Hey all. Just an update to let you know I'm still around.
I apologize to everyone whose emails or comments haven't been answered yet...I'm still considering myself on a break, and part of that break for me is to wait to answer all those messages until I'm in the right mood. I do plan on continuing the blog. It's not retired yet. In fact, I've even taken some steps towards getting it going again. But I'm not ready to start yet.
When will I be ready? The problem right now is that there are other areas of my life that need a lot more of my focus for the time being. Also, life has me pretty stressed out right now, and I have a hard time getting in a kinky mindset when I'm not relaxed.

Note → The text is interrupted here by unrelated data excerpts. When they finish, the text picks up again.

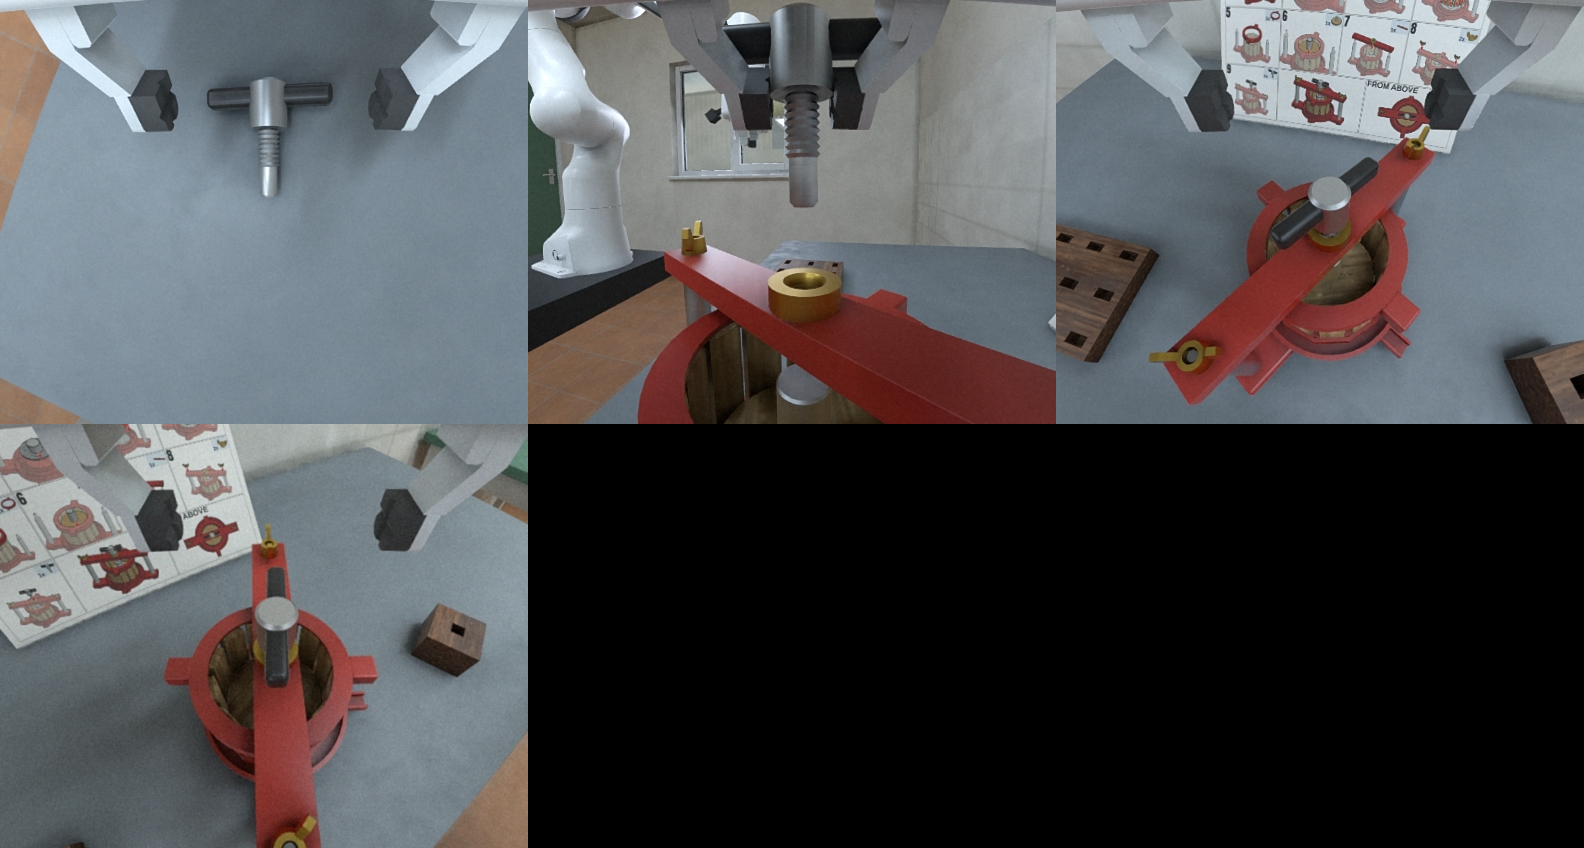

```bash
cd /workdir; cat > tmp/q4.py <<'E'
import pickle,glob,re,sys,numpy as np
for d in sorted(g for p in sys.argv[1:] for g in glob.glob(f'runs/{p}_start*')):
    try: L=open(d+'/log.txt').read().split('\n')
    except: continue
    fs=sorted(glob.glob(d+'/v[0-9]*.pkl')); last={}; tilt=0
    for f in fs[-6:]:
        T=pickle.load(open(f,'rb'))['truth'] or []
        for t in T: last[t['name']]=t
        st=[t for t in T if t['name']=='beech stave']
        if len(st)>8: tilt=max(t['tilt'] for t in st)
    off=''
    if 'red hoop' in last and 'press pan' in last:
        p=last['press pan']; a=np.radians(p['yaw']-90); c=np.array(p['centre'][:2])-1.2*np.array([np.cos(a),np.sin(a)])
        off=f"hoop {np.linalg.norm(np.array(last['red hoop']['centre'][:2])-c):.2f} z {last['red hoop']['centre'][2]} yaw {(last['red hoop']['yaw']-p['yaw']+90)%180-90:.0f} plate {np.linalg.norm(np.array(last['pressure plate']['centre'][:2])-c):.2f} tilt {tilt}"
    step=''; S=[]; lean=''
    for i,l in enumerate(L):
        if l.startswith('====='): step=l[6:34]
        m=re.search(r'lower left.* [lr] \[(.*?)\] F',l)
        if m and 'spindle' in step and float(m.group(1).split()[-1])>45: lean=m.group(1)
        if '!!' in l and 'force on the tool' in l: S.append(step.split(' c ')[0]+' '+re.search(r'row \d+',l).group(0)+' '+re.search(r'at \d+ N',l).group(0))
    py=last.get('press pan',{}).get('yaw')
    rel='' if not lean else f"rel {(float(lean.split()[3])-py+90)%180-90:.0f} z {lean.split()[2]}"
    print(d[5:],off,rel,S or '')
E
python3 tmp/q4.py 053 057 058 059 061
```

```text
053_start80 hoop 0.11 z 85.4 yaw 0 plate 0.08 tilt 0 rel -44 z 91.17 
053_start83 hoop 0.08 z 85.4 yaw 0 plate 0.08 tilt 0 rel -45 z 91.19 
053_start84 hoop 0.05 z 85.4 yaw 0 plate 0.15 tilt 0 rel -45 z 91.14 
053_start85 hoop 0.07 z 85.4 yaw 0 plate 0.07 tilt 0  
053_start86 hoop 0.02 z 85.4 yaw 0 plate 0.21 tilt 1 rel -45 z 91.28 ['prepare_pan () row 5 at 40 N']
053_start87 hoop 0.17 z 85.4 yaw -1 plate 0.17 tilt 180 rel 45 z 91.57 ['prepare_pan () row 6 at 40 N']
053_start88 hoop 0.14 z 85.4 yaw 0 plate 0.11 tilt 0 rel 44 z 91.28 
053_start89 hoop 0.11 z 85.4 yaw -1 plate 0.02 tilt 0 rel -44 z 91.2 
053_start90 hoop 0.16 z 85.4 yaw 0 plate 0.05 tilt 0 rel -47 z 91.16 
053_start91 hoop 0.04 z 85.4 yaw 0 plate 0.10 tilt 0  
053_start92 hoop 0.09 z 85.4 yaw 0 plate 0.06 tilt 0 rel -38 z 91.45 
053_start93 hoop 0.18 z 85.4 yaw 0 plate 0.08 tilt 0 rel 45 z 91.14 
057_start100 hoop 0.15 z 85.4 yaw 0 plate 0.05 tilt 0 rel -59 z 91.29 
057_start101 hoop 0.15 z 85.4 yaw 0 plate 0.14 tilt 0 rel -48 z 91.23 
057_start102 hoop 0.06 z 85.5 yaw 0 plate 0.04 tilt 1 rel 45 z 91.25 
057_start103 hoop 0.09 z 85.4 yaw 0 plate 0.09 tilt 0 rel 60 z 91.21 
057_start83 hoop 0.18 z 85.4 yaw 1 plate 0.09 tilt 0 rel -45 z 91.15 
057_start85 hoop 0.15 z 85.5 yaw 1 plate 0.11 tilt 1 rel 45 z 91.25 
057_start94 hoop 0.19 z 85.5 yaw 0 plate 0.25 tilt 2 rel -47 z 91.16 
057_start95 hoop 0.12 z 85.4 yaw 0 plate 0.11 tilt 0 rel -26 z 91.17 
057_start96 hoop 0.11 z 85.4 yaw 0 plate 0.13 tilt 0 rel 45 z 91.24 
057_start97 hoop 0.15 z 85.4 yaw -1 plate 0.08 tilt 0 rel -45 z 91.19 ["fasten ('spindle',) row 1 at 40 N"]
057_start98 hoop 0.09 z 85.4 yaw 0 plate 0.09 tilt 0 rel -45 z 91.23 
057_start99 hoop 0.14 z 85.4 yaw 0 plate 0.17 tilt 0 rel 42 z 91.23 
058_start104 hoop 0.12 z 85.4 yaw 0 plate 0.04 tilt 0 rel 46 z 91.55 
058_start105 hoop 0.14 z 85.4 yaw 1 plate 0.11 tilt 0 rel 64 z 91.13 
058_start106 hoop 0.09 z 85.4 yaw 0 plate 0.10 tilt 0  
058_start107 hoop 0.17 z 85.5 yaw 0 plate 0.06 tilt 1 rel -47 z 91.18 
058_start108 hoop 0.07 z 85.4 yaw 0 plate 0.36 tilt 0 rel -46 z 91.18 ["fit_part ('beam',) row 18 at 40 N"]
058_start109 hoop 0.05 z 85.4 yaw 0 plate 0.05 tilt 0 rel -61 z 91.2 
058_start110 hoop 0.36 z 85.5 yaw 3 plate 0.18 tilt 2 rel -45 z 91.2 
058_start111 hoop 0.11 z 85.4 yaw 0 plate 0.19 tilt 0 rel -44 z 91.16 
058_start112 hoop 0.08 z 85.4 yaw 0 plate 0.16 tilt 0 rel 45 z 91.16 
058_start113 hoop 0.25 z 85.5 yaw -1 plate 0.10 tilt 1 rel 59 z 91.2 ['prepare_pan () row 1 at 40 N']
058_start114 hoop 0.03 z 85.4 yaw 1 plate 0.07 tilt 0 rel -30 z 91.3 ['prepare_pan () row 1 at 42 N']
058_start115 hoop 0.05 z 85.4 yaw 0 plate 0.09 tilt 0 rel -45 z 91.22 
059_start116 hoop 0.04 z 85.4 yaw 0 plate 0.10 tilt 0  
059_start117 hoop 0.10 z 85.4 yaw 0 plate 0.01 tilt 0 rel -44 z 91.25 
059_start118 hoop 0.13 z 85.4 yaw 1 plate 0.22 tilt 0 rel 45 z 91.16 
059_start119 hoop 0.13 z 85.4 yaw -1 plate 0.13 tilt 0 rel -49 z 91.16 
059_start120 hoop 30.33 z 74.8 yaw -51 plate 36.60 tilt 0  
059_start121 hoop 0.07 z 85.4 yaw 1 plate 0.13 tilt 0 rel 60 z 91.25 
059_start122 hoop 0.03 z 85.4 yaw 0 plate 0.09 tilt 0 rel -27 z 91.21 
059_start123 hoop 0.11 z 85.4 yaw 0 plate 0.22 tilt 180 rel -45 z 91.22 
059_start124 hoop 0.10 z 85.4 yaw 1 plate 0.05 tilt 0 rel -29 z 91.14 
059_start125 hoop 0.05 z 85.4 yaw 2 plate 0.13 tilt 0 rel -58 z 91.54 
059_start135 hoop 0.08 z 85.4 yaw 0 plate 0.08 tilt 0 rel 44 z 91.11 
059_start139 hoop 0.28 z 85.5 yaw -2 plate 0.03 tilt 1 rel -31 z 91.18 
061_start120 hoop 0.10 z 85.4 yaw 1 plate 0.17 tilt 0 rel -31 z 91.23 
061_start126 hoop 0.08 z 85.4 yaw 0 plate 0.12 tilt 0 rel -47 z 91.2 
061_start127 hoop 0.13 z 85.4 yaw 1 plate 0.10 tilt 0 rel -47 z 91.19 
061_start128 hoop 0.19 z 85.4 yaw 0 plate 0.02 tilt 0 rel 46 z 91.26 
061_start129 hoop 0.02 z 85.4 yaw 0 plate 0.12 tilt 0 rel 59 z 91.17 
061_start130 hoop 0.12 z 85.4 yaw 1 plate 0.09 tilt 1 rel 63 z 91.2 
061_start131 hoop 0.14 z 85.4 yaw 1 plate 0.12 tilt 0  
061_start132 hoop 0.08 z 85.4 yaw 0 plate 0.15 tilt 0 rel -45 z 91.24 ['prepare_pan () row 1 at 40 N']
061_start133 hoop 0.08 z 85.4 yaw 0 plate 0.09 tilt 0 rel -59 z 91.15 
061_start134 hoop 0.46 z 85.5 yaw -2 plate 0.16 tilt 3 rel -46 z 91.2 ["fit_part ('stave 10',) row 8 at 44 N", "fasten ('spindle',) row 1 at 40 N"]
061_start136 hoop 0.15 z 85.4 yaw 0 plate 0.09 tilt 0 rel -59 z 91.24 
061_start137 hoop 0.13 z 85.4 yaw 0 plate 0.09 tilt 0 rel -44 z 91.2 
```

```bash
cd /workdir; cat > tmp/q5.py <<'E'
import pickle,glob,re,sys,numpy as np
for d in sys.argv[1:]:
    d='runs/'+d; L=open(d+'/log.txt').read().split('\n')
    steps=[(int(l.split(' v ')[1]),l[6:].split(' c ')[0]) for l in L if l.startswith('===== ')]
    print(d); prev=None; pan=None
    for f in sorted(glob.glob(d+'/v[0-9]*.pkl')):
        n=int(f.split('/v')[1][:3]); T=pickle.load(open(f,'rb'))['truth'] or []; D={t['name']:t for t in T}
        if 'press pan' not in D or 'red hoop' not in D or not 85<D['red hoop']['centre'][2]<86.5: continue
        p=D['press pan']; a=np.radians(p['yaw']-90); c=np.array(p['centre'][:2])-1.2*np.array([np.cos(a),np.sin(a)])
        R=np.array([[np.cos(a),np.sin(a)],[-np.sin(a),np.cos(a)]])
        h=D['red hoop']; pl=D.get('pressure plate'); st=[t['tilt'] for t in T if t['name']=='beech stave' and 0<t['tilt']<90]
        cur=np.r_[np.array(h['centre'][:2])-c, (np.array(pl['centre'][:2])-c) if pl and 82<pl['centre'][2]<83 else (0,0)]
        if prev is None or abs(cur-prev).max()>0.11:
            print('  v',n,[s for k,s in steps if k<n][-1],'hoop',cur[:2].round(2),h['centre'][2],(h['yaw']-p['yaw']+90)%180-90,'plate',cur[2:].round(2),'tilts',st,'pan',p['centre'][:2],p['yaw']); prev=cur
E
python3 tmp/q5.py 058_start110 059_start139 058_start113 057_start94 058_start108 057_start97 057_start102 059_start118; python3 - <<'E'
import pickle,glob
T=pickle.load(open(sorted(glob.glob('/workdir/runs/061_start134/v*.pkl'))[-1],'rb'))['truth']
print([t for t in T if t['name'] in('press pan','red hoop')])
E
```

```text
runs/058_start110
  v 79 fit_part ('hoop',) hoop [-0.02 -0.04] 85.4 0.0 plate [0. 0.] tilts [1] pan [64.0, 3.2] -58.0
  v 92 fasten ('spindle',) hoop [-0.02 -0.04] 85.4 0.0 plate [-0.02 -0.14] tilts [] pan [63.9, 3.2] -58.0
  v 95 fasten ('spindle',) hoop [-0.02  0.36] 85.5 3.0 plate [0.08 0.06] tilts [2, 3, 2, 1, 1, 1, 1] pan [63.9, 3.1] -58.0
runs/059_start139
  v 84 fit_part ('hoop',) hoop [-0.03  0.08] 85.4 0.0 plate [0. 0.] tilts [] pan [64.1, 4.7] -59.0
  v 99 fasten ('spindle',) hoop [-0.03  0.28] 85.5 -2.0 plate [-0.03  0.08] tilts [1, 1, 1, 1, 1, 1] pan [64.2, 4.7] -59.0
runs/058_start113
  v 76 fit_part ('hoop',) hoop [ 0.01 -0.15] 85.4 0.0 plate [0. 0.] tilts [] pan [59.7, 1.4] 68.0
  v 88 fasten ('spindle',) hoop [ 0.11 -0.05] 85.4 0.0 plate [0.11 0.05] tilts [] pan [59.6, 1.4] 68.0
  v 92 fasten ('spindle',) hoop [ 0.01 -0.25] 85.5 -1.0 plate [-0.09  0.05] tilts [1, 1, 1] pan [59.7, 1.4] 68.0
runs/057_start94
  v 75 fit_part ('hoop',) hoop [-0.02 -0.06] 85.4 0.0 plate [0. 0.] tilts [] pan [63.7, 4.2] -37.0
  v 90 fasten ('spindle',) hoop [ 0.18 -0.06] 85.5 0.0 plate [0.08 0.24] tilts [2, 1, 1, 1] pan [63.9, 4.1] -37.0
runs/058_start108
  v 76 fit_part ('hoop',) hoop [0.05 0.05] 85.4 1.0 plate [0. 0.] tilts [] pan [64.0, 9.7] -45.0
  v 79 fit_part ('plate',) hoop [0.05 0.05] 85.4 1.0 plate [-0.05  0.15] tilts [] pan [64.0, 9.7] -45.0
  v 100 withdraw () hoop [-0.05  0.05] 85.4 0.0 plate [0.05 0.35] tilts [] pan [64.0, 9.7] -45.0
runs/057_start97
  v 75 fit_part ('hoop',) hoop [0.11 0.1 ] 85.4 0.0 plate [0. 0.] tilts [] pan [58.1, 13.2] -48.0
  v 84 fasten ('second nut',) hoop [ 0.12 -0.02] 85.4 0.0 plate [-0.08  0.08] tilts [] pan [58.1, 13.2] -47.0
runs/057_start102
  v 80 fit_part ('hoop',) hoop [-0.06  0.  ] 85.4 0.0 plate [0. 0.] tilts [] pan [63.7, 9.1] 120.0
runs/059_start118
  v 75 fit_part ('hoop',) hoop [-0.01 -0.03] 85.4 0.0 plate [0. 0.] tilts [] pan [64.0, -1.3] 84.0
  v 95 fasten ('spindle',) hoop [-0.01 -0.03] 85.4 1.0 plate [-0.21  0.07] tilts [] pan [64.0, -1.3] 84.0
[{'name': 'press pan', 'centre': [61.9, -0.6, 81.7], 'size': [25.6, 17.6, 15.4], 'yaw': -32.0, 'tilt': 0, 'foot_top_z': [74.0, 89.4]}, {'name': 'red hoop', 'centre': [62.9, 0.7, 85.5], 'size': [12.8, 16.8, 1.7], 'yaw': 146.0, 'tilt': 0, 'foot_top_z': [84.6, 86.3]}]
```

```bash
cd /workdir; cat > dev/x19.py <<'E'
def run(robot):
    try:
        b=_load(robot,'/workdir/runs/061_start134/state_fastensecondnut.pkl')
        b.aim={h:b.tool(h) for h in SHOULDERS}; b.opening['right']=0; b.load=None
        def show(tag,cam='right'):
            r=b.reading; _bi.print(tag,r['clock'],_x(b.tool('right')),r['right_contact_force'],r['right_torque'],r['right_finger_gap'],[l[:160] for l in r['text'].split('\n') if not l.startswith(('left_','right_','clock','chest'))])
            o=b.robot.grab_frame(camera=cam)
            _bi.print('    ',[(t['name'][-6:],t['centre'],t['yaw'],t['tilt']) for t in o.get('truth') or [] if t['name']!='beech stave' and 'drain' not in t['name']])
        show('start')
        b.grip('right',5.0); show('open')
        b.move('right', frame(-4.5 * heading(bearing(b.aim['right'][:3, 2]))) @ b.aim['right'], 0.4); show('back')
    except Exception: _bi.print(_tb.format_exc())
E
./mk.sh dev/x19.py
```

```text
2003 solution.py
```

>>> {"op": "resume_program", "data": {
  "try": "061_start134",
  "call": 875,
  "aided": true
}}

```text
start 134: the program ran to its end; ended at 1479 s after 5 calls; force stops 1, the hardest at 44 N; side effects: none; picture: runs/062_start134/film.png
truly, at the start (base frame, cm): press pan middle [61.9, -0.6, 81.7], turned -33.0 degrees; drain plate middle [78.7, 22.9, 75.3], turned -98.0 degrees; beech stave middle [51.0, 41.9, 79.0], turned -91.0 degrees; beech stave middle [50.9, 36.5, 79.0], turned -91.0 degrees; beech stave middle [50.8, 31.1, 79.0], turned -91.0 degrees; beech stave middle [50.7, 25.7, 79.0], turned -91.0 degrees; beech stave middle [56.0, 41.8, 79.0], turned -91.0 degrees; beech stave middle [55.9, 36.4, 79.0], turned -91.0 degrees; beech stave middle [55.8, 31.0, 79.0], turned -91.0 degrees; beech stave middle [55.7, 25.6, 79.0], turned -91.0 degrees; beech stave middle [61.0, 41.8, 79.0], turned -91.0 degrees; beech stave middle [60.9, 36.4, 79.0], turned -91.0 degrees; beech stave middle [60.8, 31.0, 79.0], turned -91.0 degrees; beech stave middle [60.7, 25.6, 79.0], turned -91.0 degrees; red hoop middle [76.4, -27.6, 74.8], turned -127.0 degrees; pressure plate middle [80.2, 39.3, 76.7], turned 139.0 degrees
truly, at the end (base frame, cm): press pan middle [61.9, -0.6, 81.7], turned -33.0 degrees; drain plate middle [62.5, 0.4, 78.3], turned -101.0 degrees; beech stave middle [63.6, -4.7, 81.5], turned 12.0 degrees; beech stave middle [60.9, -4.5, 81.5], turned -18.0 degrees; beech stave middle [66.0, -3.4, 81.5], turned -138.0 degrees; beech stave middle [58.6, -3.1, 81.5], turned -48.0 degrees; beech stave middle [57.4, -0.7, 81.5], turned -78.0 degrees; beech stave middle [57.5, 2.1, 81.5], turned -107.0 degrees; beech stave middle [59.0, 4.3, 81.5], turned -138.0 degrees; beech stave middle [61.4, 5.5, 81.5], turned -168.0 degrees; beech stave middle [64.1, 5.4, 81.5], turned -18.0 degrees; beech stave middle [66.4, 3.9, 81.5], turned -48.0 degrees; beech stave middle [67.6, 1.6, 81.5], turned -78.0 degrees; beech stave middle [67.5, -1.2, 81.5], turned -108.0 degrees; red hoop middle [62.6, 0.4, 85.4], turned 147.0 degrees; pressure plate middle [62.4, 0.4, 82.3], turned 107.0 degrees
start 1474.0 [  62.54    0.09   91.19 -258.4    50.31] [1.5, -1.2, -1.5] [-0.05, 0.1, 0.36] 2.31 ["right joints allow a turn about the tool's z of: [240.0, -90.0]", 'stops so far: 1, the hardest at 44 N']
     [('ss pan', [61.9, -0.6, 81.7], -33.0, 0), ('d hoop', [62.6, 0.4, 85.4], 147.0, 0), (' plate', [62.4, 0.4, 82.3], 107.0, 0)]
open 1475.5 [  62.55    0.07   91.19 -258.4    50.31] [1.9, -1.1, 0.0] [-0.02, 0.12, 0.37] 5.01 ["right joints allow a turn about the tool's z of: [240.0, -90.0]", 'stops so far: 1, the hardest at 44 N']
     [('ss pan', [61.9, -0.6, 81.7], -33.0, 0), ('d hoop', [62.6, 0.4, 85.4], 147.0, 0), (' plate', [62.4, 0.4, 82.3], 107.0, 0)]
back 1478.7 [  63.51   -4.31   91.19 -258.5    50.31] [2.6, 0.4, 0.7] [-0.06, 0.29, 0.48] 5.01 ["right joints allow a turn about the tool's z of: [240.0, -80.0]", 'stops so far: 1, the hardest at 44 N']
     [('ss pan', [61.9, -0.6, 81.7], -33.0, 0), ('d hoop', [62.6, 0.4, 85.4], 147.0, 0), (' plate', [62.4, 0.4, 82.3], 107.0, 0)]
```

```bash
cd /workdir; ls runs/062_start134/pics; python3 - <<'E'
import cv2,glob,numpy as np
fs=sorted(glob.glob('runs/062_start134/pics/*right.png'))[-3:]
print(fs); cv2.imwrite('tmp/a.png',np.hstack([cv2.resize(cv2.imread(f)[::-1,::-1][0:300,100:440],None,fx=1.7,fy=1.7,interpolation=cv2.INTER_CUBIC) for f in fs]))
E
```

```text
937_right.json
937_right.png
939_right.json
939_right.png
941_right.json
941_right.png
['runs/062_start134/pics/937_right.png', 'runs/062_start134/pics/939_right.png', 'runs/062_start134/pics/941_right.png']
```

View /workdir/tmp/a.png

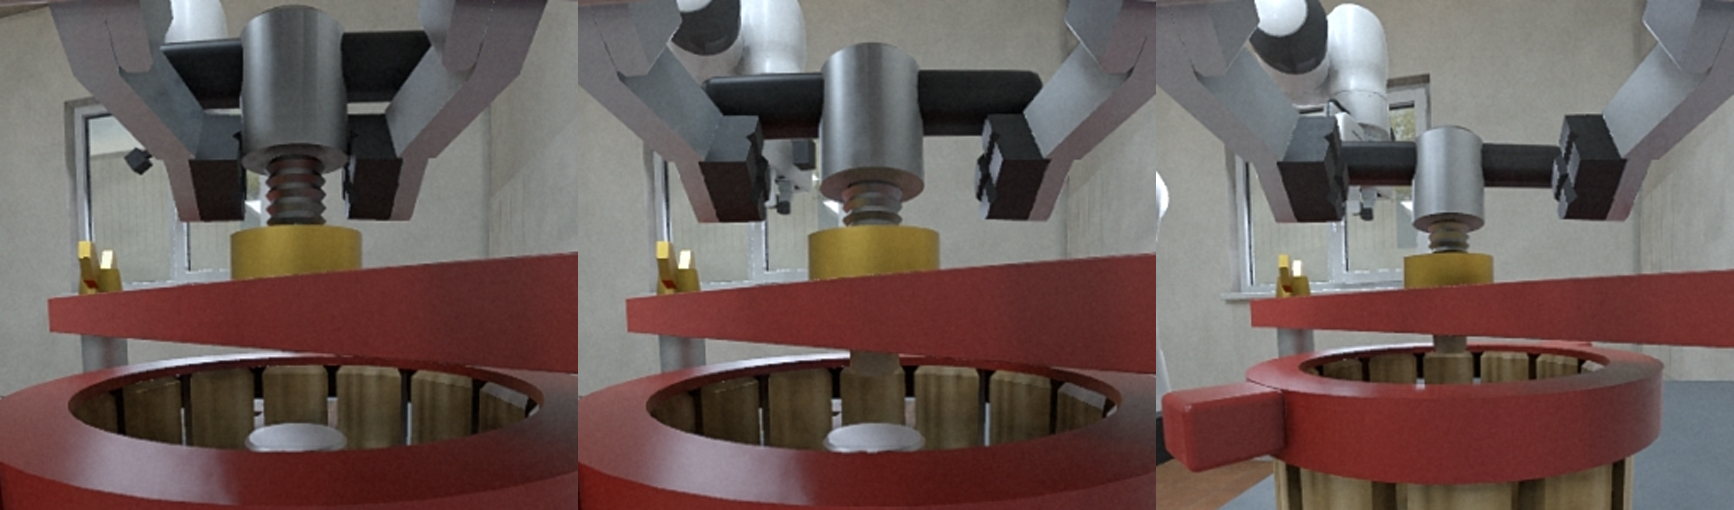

So when I'm in a place where I can feel relaxed again, perhaps when I feel like I'm in a more secure place career-wise, I'll start the blog up again.
There's also something else I'd like to talk about briefly. I'm not sure how many of you know, but I have a history of issues with depression/anxiety. I've been on almost every popularly prescribed depression/anxiety med at one point or another, and the problem is they all have their side effects. With any med, its about asking whether the side effects are worth the trade-off of lessened anxiety or depression.
Currently I'm not on any depression/anxiety meds (the negative side-effects just didn't seem worth it to me) and haven't been for quite some time. And I think I'm doing fairly well without them. What I've come to realize, though, is the effect that the meds have possibly had on the blog at different points.
Sometimes side-effects aren't necessarily negative, and with a few meds I've been on, I've experienced an increased libido. In fact, I think that's partly what led to me starting this blog in the first place...being asexual (or kinksexual), having an increased libido and nowhere to direct it meant increased kinky desires, and an increase in a desire to talk about those desires. In hindsight, it also likely led to some risky behavior on my part, not being as safe as I should have with some of my early experiences exploring bondage IRL. Maybe one day I'll go into more detail on that end of things, but not right now.
My point is just that I'm a different person now, and I've been reevaluating what this blog means to me. But as of right now, the plan is still to pick it up again at some point. Just not yet.
December 28 2011, 09:19:13 UTC 4 months ago
Good thoughts and keep well :)
December 29 2011, 06:18:31 UTC 4 months ago
There's also this weird thing where a lot of artsy people feel strongly compelled to share their kinky stories when they're 20-something, and then sometime around 30 they start to feel more embarrassed about sharing it all. It happened to me, and other people have talked about it. I'm not ashamed of the stuff I've done and I kinda WANT to keep on sharing it, but part of me feels like I need to be more private, it's like some dormant privacy gene activated or something. It's like you wanna have a big confession party when you're 25, and then around 33 or so you wake up with a big hangover.
December 30 2011, 00:50:08 UTC 4 months ago
December 31 2011, 04:30:22 UTC 4 months ago
I look forward to reading the blog again soon.